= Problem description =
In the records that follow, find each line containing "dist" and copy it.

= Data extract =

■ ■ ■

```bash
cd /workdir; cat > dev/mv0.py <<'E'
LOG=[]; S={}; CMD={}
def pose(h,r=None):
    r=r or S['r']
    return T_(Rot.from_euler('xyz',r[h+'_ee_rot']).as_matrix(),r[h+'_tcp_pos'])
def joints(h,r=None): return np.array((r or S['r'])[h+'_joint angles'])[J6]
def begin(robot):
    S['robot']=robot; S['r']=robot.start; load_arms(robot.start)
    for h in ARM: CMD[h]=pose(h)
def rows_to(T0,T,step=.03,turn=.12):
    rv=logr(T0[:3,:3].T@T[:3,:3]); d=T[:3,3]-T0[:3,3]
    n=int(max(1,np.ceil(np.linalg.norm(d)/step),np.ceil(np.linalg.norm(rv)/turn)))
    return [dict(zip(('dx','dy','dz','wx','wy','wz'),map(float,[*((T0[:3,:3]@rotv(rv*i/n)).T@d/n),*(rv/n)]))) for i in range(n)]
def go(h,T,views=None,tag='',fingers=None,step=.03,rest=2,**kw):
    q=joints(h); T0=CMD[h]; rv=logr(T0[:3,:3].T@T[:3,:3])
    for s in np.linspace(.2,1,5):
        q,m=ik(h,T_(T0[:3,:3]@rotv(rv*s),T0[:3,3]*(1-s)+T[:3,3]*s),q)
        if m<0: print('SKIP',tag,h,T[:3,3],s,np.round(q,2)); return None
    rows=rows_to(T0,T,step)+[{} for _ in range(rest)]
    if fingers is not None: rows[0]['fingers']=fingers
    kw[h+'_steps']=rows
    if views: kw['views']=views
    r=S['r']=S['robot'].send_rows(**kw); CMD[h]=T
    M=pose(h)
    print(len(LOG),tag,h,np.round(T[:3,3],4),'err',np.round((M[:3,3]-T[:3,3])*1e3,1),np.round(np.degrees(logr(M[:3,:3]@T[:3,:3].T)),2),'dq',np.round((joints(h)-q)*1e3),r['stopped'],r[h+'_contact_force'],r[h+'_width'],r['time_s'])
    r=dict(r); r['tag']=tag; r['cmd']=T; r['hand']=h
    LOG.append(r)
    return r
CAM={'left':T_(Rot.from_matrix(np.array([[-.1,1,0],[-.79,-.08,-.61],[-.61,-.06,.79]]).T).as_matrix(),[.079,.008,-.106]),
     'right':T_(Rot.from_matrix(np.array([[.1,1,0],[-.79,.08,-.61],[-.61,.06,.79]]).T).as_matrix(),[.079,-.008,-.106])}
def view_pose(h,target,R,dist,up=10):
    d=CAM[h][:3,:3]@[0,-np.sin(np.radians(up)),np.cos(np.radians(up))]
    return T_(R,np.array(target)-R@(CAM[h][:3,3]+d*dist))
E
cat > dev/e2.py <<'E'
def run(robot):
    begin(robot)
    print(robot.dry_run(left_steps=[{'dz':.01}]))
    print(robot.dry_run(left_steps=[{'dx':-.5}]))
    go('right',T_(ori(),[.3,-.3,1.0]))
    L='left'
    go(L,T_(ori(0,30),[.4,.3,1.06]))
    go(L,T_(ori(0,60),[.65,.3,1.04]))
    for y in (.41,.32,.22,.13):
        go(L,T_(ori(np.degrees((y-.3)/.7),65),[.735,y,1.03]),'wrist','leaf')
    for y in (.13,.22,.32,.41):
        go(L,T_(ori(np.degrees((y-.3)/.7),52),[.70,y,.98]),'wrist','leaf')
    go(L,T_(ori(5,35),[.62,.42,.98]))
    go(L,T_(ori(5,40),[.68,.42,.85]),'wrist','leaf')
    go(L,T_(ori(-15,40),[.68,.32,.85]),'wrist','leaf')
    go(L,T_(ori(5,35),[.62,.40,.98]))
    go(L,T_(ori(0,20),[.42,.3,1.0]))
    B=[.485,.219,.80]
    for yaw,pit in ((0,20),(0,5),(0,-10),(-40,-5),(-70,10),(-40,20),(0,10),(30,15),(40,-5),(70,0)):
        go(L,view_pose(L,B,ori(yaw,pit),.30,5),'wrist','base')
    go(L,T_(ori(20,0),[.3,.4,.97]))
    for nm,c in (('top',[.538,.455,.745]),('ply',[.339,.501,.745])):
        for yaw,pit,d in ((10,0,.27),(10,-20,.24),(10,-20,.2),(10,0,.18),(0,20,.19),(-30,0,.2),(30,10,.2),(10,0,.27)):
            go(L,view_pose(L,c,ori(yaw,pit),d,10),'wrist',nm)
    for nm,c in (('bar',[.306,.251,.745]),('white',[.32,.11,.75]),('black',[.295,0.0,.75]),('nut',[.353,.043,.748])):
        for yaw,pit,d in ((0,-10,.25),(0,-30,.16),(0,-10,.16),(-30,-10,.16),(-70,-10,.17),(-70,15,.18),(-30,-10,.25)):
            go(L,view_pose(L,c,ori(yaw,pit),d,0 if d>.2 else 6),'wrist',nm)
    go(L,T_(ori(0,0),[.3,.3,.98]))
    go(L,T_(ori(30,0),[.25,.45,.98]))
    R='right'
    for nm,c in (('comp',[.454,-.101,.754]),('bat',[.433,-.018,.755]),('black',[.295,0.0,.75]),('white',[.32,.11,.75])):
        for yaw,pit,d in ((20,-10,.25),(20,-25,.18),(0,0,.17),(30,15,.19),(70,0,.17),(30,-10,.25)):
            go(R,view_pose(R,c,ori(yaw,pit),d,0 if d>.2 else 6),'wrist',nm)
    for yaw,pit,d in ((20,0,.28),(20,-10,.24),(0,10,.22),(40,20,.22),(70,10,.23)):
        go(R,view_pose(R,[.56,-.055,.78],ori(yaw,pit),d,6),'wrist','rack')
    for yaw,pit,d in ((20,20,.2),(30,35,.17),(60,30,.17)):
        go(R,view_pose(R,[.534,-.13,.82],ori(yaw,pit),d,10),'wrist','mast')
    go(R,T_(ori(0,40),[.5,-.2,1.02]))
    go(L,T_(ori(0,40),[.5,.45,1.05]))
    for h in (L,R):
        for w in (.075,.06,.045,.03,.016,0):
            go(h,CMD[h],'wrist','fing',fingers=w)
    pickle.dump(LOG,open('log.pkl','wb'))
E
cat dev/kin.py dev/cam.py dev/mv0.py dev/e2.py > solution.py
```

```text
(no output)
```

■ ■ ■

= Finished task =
def view_pose(h,target,R,dist,up=10):
    return T_(R,np.array(target)-R@(CAM[h][:3,3]+d*dist))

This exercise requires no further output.